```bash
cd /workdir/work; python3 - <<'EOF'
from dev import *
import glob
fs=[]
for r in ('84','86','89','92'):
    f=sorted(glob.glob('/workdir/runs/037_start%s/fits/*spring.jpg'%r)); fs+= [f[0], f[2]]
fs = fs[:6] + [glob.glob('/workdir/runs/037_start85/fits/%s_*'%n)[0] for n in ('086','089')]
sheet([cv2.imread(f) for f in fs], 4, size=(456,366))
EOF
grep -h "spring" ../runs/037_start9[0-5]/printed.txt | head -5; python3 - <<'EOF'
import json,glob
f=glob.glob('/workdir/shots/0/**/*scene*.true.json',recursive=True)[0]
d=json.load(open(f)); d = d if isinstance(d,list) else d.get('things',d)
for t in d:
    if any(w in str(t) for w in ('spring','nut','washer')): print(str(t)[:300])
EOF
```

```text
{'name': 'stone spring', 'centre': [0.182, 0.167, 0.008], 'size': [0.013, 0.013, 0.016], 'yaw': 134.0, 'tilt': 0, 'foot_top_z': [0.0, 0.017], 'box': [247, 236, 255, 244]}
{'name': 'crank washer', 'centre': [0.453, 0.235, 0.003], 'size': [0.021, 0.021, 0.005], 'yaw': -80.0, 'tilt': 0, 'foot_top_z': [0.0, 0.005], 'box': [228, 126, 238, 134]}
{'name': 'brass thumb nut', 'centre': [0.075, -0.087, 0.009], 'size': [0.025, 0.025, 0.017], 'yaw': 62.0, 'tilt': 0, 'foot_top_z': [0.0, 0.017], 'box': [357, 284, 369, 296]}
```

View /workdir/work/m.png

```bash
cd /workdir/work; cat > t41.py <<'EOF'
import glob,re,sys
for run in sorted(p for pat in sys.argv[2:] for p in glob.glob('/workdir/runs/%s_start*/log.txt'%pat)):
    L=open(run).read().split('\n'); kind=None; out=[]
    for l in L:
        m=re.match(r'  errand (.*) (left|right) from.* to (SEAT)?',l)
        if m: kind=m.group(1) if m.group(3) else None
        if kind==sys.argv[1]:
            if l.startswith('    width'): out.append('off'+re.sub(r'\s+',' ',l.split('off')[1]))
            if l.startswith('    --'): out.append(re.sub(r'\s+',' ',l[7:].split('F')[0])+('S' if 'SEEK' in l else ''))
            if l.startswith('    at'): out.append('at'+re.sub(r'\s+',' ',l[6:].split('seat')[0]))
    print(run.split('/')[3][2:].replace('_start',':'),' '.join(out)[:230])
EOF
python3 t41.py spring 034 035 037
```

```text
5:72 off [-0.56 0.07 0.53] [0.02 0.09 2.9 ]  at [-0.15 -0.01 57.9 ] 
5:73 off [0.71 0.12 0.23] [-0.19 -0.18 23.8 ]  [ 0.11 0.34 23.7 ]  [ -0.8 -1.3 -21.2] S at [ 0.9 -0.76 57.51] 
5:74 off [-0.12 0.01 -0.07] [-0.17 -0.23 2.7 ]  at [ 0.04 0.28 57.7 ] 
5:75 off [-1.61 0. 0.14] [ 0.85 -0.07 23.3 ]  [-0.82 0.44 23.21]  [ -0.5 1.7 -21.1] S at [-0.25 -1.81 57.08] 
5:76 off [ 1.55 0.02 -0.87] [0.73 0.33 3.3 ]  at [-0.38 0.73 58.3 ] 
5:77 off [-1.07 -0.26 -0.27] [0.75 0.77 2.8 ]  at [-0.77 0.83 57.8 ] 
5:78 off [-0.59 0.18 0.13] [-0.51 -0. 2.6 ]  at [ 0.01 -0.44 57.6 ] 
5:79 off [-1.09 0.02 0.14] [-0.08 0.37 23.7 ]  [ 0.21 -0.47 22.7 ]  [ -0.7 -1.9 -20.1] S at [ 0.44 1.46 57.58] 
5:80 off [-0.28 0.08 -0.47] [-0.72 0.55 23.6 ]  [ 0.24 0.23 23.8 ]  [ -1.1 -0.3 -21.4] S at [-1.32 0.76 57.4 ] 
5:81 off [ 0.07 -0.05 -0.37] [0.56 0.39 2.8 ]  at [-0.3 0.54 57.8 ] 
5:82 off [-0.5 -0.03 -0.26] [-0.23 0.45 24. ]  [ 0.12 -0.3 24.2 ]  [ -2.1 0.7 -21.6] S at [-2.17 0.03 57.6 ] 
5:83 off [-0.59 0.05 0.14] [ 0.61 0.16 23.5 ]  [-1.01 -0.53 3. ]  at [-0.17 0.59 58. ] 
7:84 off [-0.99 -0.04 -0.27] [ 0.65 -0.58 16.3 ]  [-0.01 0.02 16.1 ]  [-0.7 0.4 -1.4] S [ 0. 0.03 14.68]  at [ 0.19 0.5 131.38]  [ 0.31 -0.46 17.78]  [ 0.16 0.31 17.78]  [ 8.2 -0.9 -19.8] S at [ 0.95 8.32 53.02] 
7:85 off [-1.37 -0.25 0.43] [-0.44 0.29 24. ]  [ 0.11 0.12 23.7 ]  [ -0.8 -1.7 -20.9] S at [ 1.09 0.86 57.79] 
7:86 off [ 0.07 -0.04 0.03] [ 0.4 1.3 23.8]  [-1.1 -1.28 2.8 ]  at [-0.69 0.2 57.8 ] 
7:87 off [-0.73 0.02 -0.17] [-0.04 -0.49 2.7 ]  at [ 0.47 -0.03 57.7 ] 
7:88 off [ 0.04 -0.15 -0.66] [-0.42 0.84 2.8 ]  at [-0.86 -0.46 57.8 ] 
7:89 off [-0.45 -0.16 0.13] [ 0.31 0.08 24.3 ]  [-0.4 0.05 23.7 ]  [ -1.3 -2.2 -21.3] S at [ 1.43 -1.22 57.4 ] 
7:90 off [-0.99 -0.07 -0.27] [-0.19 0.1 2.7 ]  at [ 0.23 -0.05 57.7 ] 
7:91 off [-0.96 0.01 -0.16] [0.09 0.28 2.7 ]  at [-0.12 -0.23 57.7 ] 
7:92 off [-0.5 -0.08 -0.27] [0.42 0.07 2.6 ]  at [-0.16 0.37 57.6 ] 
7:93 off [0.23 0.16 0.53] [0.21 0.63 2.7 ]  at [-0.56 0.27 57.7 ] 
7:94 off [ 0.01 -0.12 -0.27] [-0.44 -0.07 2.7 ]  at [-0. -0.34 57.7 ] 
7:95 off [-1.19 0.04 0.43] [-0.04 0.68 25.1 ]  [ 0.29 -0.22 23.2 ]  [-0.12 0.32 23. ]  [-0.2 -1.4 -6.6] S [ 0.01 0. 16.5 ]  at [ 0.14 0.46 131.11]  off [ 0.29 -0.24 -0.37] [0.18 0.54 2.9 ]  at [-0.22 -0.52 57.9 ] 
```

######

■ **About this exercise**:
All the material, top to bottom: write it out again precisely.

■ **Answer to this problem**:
```bash
cd /workdir/work; python3 - <<'EOF'
from dev import *
import glob
fs=[]
for r in ('84','86','89','92'):
    f=sorted(glob.glob('/workdir/runs/037_start%s/fits/*spring.jpg'%r)); fs+= [f[0], f[2]]
fs = fs[:6] + [glob.glob('/workdir/runs/037_start85/fits/%s_*'%n)[0] for n in ('086','089')]
sheet([cv2.imread(f) for f in fs], 4, size=(456,366))
EOF
grep -h "spring" ../runs/037_start9[0-5]/printed.txt | head -5; python3 - <<'EOF'
import json,glob
f=glob.glob('/workdir/shots/0/**/*scene*.true.json',recursive=True)[0]
d=json.load(open(f)); d = d if isinstance(d,list) else d.get('things',d)
for t in d:
    if any(w in str(t) for w in ('spring','nut','washer')): print(str(t)[:300])
EOF
```

```text
{'name': 'stone spring', 'centre': [0.182, 0.167, 0.008], 'size': [0.013, 0.013, 0.016], 'yaw': 134.0, 'tilt': 0, 'foot_top_z': [0.0, 0.017], 'box': [247, 236, 255, 244]}
{'name': 'crank washer', 'centre': [0.453, 0.235, 0.003], 'size': [0.021, 0.021, 0.005], 'yaw': -80.0, 'tilt': 0, 'foot_top_z': [0.0, 0.005], 'box': [228, 126, 238, 134]}
{'name': 'brass thumb nut', 'centre': [0.075, -0.087, 0.009], 'size': [0.025, 0.025, 0.017], 'yaw': 62.0, 'tilt': 0, 'foot_top_z': [0.0, 0.017], 'box': [357, 284, 369, 296]}
```

View /workdir/work/m.png

```bash
cd /workdir/work; cat > t41.py <<'EOF'
import glob,re,sys
for run in sorted(p for pat in sys.argv[2:] for p in glob.glob('/workdir/runs/%s_start*/log.txt'%pat)):
    L=open(run).read().split('\n'); kind=None; out=[]
    for l in L:
        m=re.match(r'  errand (.*) (left|right) from.* to (SEAT)?',l)
        if m: kind=m.group(1) if m.group(3) else None
        if kind==sys.argv[1]:
            if l.startswith('    width'): out.append('off'+re.sub(r'\s+',' ',l.split('off')[1]))
            if l.startswith('    --'): out.append(re.sub(r'\s+',' ',l[7:].split('F')[0])+('S' if 'SEEK' in l else ''))
            if l.startswith('    at'): out.append('at'+re.sub(r'\s+',' ',l[6:].split('seat')[0]))
    print(run.split('/')[3][2:].replace('_start',':'),' '.join(out)[:230])
EOF
python3 t41.py spring 034 035 037
```

```text
5:72 off [-0.56 0.07 0.53] [0.02 0.09 2.9 ]  at [-0.15 -0.01 57.9 ] 
5:73 off [0.71 0.12 0.23] [-0.19 -0.18 23.8 ]  [ 0.11 0.34 23.7 ]  [ -0.8 -1.3 -21.2] S at [ 0.9 -0.76 57.51] 
5:74 off [-0.12 0.01 -0.07] [-0.17 -0.23 2.7 ]  at [ 0.04 0.28 57.7 ] 
5:75 off [-1.61 0. 0.14] [ 0.85 -0.07 23.3 ]  [-0.82 0.44 23.21]  [ -0.5 1.7 -21.1] S at [-0.25 -1.81 57.08] 
5:76 off [ 1.55 0.02 -0.87] [0.73 0.33 3.3 ]  at [-0.38 0.73 58.3 ] 
5:77 off [-1.07 -0.26 -0.27] [0.75 0.77 2.8 ]  at [-0.77 0.83 57.8 ] 
5:78 off [-0.59 0.18 0.13] [-0.51 -0. 2.6 ]  at [ 0.01 -0.44 57.6 ] 
5:79 off [-1.09 0.02 0.14] [-0.08 0.37 23.7 ]  [ 0.21 -0.47 22.7 ]  [ -0.7 -1.9 -20.1] S at [ 0.44 1.46 57.58] 
5:80 off [-0.28 0.08 -0.47] [-0.72 0.55 23.6 ]  [ 0.24 0.23 23.8 ]  [ -1.1 -0.3 -21.4] S at [-1.32 0.76 57.4 ] 
5:81 off [ 0.07 -0.05 -0.37] [0.56 0.39 2.8 ]  at [-0.3 0.54 57.8 ] 
5:82 off [-0.5 -0.03 -0.26] [-0.23 0.45 24. ]  [ 0.12 -0.3 24.2 ]  [ -2.1 0.7 -21.6] S at [-2.17 0.03 57.6 ] 
5:83 off [-0.59 0.05 0.14] [ 0.61 0.16 23.5 ]  [-1.01 -0.53 3. ]  at [-0.17 0.59 58. ] 
7:84 off [-0.99 -0.04 -0.27] [ 0.65 -0.58 16.3 ]  [-0.01 0.02 16.1 ]  [-0.7 0.4 -1.4] S [ 0. 0.03 14.68]  at [ 0.19 0.5 131.38]  [ 0.31 -0.46 17.78]  [ 0.16 0.31 17.78]  [ 8.2 -0.9 -19.8] S at [ 0.95 8.32 53.02] 
7:85 off [-1.37 -0.25 0.43] [-0.44 0.29 24. ]  [ 0.11 0.12 23.7 ]  [ -0.8 -1.7 -20.9] S at [ 1.09 0.86 57.79] 
7:86 off [ 0.07 -0.04 0.03] [ 0.4 1.3 23.8]  [-1.1 -1.28 2.8 ]  at [-0.69 0.2 57.8 ] 
7:87 off [-0.73 0.02 -0.17] [-0.04 -0.49 2.7 ]  at [ 0.47 -0.03 57.7 ] 
7:88 off [ 0.04 -0.15 -0.66] [-0.42 0.84 2.8 ]  at [-0.86 -0.46 57.8 ] 
7:89 off [-0.45 -0.16 0.13] [ 0.31 0.08 24.3 ]  [-0.4 0.05 23.7 ]  [ -1.3 -2.2 -21.3] S at [ 1.43 -1.22 57.4 ] 
7:90 off [-0.99 -0.07 -0.27] [-0.19 0.1 2.7 ]  at [ 0.23 -0.05 57.7 ] 
7:91 off [-0.96 0.01 -0.16] [0.09 0.28 2.7 ]  at [-0.12 -0.23 57.7 ] 
7:92 off [-0.5 -0.08 -0.27] [0.42 0.07 2.6 ]  at [-0.16 0.37 57.6 ] 
7:93 off [0.23 0.16 0.53] [0.21 0.63 2.7 ]  at [-0.56 0.27 57.7 ] 
7:94 off [ 0.01 -0.12 -0.27] [-0.44 -0.07 2.7 ]  at [-0. -0.34 57.7 ] 
7:95 off [-1.19 0.04 0.43] [-0.04 0.68 25.1 ]  [ 0.29 -0.22 23.2 ]  [-0.12 0.32 23. ]  [-0.2 -1.4 -6.6] S [ 0.01 0. 16.5 ]  at [ 0.14 0.46 131.11]  off [ 0.29 -0.24 -0.37] [0.18 0.54 2.9 ]  at [-0.22 -0.52 57.9 ] 
```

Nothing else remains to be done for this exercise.